The problem is that most people, when describing their mental state during their phases of culture shock, see the situation differently.

I heard a lot of stories about expat culture shock and adaptation. And you know what? Each foreigner gave me a different letter/sign to describe the process. Here's a few:

1) The letter L, instead of the upside-down “U.”

My friend's employee, after moving across the pond, was at first delighted with everything. He was surrounded by educated and innovative people, and had access to unlimited possibilities in the technology industry. He could take an advantage of opportunities offered only to the best and brightest, including the option to shop at organic food stores almost for free! A fairy-tale came true. Until one day he turned up at work forlorn and could not shake his depression. He felt inadequate among all this. He admitted that he did not have the strength to compete with thousands of people from all over the world. That he felt like he is suffocating in the American plywood houses, cars, malls. Instead of working he looked at the Facebook profiles of his home friends. And he started to fall ill (from stress).

2) An underscore symbol, i.e., __, for someone who came as a trailing a spouse.

Unlike his spouse, this individual did not have a USA work permit. But she left her home country anyway, and moved for the duration of her husband's contract. She complained and and complained and complained. And suffered from the very beginning. She grew bored of watching TV, but was too apprehensive to find other forms of entertainment. The prospect of leaving the house and taking the highway to the grocery store, museum, or park was too frightening. In the end all things American drove her mad. Consequently, the employed husband had to listen to his loved one’s incessant rants. No one was happy. (Managing trailing spouses during a contract is in fact a significant problem. International companies that send people abroad have been dealing with this issue for years).

3) A slash, i.e., /

When someone was satisfied from the beginning, soaked up all the new, good things in her life, did not mind the things that did not work out, tried to adjust and find her inner peace, and just kept growing.

So when does the U model of expat culture shock come from?

In the 1950s, Sverre Lysgaard, a sociology professor at Oslo University, presented it for the first time. He sought to use it to describe the cultural adaptation process among immigrants. But it was a model rather than a result of empirical research.
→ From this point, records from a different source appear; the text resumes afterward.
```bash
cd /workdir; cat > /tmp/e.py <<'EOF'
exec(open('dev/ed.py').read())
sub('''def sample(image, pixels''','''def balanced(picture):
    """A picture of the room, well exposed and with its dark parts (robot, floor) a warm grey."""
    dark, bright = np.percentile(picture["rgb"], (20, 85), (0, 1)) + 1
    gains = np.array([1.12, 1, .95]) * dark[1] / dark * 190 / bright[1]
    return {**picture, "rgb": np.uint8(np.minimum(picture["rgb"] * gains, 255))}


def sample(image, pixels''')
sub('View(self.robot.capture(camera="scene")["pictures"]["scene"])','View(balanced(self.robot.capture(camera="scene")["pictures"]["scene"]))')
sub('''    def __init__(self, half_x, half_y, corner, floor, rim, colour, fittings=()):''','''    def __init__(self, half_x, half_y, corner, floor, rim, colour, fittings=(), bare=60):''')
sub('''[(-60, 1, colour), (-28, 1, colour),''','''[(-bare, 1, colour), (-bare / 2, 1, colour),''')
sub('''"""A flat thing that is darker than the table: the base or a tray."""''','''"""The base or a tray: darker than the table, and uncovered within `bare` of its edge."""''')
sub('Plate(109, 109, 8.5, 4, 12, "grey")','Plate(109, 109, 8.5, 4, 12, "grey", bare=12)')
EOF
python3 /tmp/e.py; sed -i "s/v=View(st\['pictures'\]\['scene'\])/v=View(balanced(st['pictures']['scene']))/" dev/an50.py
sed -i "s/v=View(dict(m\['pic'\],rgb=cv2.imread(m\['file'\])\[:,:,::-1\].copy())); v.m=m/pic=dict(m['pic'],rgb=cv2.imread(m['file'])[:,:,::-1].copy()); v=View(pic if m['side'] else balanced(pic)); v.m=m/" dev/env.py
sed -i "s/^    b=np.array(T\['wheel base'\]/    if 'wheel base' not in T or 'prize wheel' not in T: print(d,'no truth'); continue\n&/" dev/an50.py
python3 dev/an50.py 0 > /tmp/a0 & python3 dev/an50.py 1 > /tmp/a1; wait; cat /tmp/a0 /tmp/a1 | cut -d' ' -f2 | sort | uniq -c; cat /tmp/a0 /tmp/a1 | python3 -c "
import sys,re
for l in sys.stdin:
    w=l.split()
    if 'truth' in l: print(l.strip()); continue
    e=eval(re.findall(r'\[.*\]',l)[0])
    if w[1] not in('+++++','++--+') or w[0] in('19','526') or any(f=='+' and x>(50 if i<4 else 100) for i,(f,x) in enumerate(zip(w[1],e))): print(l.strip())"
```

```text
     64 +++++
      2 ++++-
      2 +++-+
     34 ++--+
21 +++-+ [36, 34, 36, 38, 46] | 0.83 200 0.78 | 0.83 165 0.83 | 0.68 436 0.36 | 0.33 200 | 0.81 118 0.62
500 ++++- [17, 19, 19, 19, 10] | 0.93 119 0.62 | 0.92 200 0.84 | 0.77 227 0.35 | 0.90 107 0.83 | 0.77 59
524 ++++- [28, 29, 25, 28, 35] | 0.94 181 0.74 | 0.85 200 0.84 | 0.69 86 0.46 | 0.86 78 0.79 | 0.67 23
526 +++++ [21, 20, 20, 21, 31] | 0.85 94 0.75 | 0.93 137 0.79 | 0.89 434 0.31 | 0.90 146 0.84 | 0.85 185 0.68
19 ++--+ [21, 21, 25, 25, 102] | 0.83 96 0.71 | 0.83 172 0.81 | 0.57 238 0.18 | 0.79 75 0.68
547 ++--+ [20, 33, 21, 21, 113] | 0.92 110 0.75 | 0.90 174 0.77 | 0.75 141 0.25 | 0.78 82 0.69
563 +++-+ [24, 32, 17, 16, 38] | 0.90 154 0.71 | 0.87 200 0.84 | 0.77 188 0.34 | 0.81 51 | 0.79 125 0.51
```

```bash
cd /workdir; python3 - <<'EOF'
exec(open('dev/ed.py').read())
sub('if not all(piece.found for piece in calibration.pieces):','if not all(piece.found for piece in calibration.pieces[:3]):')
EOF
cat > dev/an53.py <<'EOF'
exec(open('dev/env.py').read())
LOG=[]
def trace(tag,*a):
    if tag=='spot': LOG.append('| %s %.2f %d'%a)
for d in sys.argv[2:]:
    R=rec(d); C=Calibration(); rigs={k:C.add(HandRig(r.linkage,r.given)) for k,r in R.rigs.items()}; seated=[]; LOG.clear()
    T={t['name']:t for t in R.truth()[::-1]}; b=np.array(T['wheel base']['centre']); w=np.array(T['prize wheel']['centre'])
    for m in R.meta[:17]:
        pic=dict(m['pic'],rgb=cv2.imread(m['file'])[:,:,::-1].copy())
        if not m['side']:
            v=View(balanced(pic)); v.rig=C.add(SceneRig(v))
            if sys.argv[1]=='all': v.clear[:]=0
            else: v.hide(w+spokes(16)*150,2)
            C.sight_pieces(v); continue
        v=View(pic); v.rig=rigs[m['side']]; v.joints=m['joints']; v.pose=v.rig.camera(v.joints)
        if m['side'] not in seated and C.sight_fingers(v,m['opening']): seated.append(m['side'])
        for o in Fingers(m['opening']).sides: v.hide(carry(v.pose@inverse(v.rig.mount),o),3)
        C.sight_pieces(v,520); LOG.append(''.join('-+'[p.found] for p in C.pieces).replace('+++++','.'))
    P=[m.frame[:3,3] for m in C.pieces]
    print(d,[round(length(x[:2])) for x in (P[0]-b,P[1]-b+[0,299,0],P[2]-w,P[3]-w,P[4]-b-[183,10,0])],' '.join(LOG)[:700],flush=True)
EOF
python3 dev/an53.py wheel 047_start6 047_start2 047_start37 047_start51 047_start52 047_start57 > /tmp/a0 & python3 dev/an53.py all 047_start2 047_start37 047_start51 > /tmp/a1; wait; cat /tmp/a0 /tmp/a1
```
Later, a number of researchers created similar models, but when confronted with experiences of actual emigrants, those models turned out to not be very true.

In some studies only 10% of the respondents confirmed they easily moved through the “U” phases of culture shock!

The explanation lies in our individual traits, our personality, and the new environment.

Colleen Ward, Stephen Bochner, and Adrian Furnham, the authors of The Psychology of Culture Shock explain that each experience is tailored to the individual.

So the way we manage culture shock depends on a number of factors, such as:

  • how different is the new culture from your home country’s;
  • your familiarity with the language;
  • your mentality;
  • your openness to new experiences;
  • your previous experience with foreign travel;
  • the level of tolerance and also the level of xenophobia in your new country;
  • support from friends and relatives at home and in the host country;
  • whether you have a defined role to perform in the new place;
  • and your level of independence.

What are your experiences? How do you cope? And what letter are you?